Goran Vincetić

Personal information
- Full name: Goran Vincetić
- Date of birth: 25 September 1975 (age 49)
- Place of birth: Čakovec, SFR Yugoslavia
- Height: 1.83 m (6 ft 0 in)
- Position(s): Defender

Senior career*
- Years: Team / Apps / (Gls)
- 1994–1996: Istra Pula / 26 / (0)
- 1996–1998: Varteks / 8 / (0)
- 1997–1998: → Sloboda Varaždin (loan)
- 1998–1999: Čakovec
- 1999–2001: Primorje / 60 / (4)
- 2001–2003: Rijeka / 52 / (1)
- 2003–2005: Primorje / 33 / (1)
- 2005: Međimurje / 15 / (0)
- 2005–2008: Dinamo Tirana / 90 / (7)
- 2008–2010: Weiz / 46 / (2)
- 2010–2011: ASKÖ Stinatz / 37 / (6)
- 2012–2014: ASK Oberdorf / 72 / (5)

Managerial career
- 2014-2015: NK Rudar Mursko Središće
- 2015: NK Zagreb
- 2017: Rijeka (youth)
- 2020: Međimurje
- 2021: Maksimir
- 2022: Međimurje

= Goran Vincetić =

Croatian footballer (born 1975)

Goran Vincetić (born 25 September 1975) is a retired Croatian football player and former manager of NK Zagreb.

==Playing career==
Vincetić played for NK Čakovec, NK Rijeka and NK Međimurje in Croatia, NK Primorje in Slovenia, and Dinamo Tirana in Albania.
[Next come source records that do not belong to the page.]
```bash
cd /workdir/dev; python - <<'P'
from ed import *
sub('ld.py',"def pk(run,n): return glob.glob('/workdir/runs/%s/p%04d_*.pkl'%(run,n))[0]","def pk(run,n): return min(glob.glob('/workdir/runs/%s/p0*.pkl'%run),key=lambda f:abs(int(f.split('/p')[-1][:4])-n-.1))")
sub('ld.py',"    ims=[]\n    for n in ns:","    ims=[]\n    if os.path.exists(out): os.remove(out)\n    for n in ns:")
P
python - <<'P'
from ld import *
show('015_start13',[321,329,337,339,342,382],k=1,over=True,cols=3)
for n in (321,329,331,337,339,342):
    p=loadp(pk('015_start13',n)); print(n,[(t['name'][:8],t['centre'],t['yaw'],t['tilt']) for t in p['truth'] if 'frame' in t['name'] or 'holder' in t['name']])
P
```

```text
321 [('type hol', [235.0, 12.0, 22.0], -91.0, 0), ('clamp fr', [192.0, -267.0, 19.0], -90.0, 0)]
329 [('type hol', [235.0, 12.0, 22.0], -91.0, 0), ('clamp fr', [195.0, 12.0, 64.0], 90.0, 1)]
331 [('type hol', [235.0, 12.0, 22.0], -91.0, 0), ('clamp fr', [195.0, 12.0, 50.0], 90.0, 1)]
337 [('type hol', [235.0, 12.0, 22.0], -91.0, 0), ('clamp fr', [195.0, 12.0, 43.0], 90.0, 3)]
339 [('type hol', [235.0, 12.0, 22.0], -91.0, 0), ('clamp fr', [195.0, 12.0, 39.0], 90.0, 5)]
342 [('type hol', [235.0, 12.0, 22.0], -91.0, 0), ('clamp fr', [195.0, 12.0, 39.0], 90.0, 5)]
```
He spent his later years in the Austrian lower leagues.

==Managerial career==
His first senior managerial job was at Rudar Mursko Središće, whom he joined in June 2014.
Vincetić replaced Željko Kopić on the bench at NK Zagreb in June 2015. He was named manager of Maksimir in January 2021, but left the club in October that year for unclear reasons. He was dismissed as coach and sports director at hometown club Međimurje in June 2022.